日本電産グループと次世代AGV・AMR分野で協業開始

キヤノン株式会社(本社:東京都大田区、代表取締役会長兼社長 CEO:御手洗 冨士夫、以下キヤノン)は、ガイドレス方式の次世代自動搬送台車(Automated Guided Vehicle 、以下AGV)や自律走行搬送ロボット(Autonomous Mobile Robot、以下AMR)分野において、日本電産グループの日本電産シンポ株式会社(本社:京都府長岡京市、代表取締役社長:西本 達也、以下日本電産シンポ)と協業を開始します。本協業により、キヤノンは、日本電産シンポが発売する、ガイドレス方式の次世代AGVにVisual SLAM技術(※1)を含む映像解析システムを提供します。

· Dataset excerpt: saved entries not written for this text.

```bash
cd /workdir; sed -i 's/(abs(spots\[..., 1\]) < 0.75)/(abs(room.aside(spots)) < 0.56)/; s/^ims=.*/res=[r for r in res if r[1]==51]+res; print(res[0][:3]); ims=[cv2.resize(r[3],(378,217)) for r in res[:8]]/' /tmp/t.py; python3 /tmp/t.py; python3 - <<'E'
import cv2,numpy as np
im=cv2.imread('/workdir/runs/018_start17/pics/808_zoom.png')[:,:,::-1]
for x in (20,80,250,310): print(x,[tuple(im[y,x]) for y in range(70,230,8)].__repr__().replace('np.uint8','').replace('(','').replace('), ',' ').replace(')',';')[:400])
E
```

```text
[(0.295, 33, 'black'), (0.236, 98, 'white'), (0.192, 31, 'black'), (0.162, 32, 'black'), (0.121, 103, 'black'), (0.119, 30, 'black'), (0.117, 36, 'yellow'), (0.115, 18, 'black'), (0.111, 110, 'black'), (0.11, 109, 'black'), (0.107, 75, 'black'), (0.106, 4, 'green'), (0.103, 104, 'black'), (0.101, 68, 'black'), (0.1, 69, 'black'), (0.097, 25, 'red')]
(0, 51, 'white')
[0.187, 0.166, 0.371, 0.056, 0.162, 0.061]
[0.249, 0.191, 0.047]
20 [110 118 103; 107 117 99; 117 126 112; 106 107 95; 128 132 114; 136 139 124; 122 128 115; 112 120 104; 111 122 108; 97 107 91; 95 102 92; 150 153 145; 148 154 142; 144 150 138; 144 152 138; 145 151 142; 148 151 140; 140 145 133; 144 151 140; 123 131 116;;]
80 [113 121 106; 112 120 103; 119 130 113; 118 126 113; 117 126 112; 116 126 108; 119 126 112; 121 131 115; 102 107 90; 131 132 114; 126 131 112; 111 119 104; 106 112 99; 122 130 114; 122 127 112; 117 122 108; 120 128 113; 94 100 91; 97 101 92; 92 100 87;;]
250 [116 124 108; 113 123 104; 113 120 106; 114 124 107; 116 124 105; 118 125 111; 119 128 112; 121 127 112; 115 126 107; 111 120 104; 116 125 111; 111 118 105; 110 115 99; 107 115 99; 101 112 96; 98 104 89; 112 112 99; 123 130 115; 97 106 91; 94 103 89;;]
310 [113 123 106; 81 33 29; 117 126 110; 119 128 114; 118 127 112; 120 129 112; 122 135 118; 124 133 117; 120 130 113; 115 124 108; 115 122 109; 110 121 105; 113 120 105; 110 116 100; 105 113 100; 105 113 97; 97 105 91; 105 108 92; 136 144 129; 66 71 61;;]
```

日本電産シンポ「S-CART-V」シリーズに搭載されるキヤノンの映像解析システムのイメージ日本電産シンポ「S-CART-V」シリーズに搭載されるキヤノンの映像解析システムのイメージ

近年、工場や倉庫などの物流業務における省人化や効率化の観点から、AGVなどの自律移動ロボットの需要が高まっています。しかし、既存の磁気テープを用いるガイド方式のAGVや、ガイドレス方式で主流の2次元LiDARによるSLAM技術を用いるAGVは、人が動き回ったりモノが増減したり時々刻々と状況が変化する現場に柔軟に対応することが難しく、期待する効果が得にくいという課題があります。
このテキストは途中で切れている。